Donald Cowper
Donald Cowper is a content manager at Wild Apricot, which produces membership management software for small associations and nonprofits.
It doesn't take much for a meeting to get derailed—one loud critic or even the seating arrangements can do it. With a little forethought, however, leaders can keep a conversation positive and on point.
A couple years ago, I had to make a critical presentation to my team. I needed their support for a large project, one that I knew would significantly raise the profile of our organization. Although I had anticipated some resistance, I had prepared what I thought was a persuasive argument and was expecting a positive outcome. I also knew I already had support from several people in the room.
I felt that things were going well at first, but then I noticed a couple of people at the far end of the table whispering. I plowed on. The moment I wrapped up, the person at the head of the table immediately began to voice some concerns. I had solid responses, but found it difficult to deliver them because he kept cutting me off. Soon others piped up with similar concerns. Some of my supporters didn't speak up and the ones who did were drowned out. People were talking over each other and I struggled to bring some order back to the room. The meeting came to a close before we arrived at any decision, and I left with knots in my stomach.
Many meetings go haywire not because of the personalities in the room but because of structural elements.
I used to think that meetings like this one go haywire largely because of the people in the room. And because you can't really change people, I had figured there's not much you can do to improve some meetings. But I have since learned, largely through the work of Dr. Rick Lent, an expert on meetings and the author of Leading Great Meetings, that many meetings go haywire not because of the personalities in the room but because of structural elements. The good news is that it's a whole lot easier to change structure than to change people. Here are four ways to make that happen.
1. Play musical chairs. Beware of a rectangular table, Lent cautions. That's because where people sit at one, such as the head of the table, implies power and influence. Allies will often sit side by side, allowing cliques to form. Lent's advice: Ditch the rectangular table for a square or circular one and mix up the seating arrangements whenever you meet, so nobody has an established seat. When you do that, it's less likely that your meeting will go awry, with the person at the head of the table dominating and people sniggering together.
2. Start with a round of introductions. If people aren't encouraged to say something at the beginning of a meeting, they are more likely to remain quiet throughout it, which is what happened with some of my supporters. Giving everyone a chance to say something up front helps prevent one or more vocal people dominating.
3. Build in quiet time. Another of Lent's ideas is to incorporate time to reflect. After someone has introduced a topic or proposed an idea, ask everyone to take a minute or two to consider it in silence. There are a number of benefits to this. First, it prevents someone from leaping in and controlling the discussion, and gives everyone a chance to consider other reactions they might have, rather than what comes to mind immediately. Then, when people do speak, they'll share more considered thoughts. Without reflection time, a range of opinions are often left unvoiced. To incorporate reflection time, Lent recommends a process he calls "1-2-all," which encourages small-group discussion followed by report-outs.

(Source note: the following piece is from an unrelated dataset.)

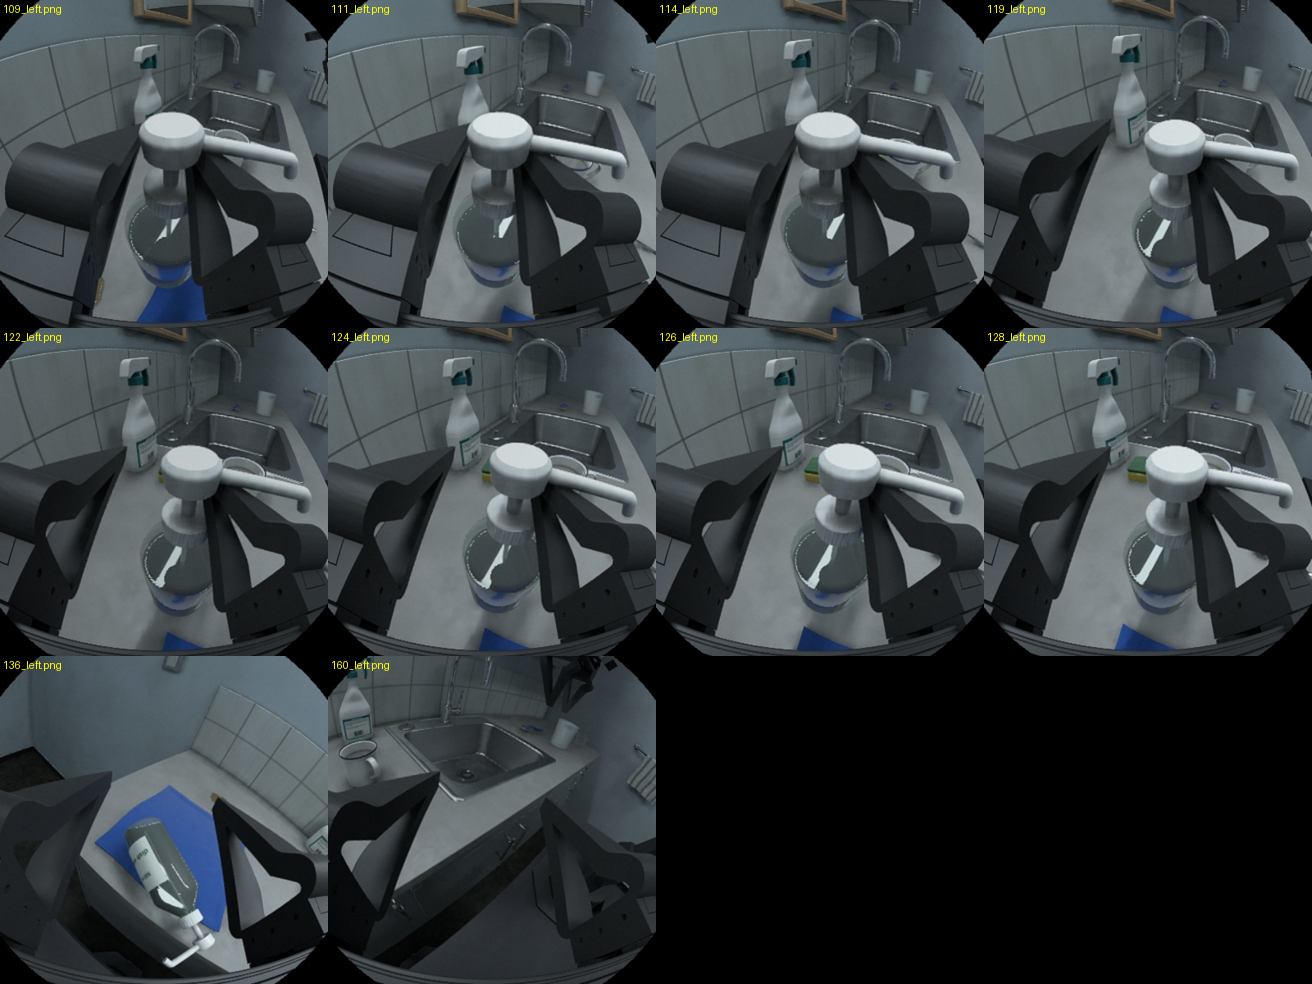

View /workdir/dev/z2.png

4. Start with the positive. Too many meetings, like the one I mentioned above, spiral into negativity. That's because we all have a tendency to first share what we don't like about something. To avoid this, Lent suggests first asking people to say what they like about an idea or proposal, then address concerns they might have. I wish I had used this approach in my meeting, because most people did actually like much of my proposal, but never said so until after the meeting. With a better structure, I could have gotten that support in the first meeting. (By the way, I did eventually get my project approved, but it took a whole other meeting.)
Good luck at your next meeting. I hope it goes better than the one I described.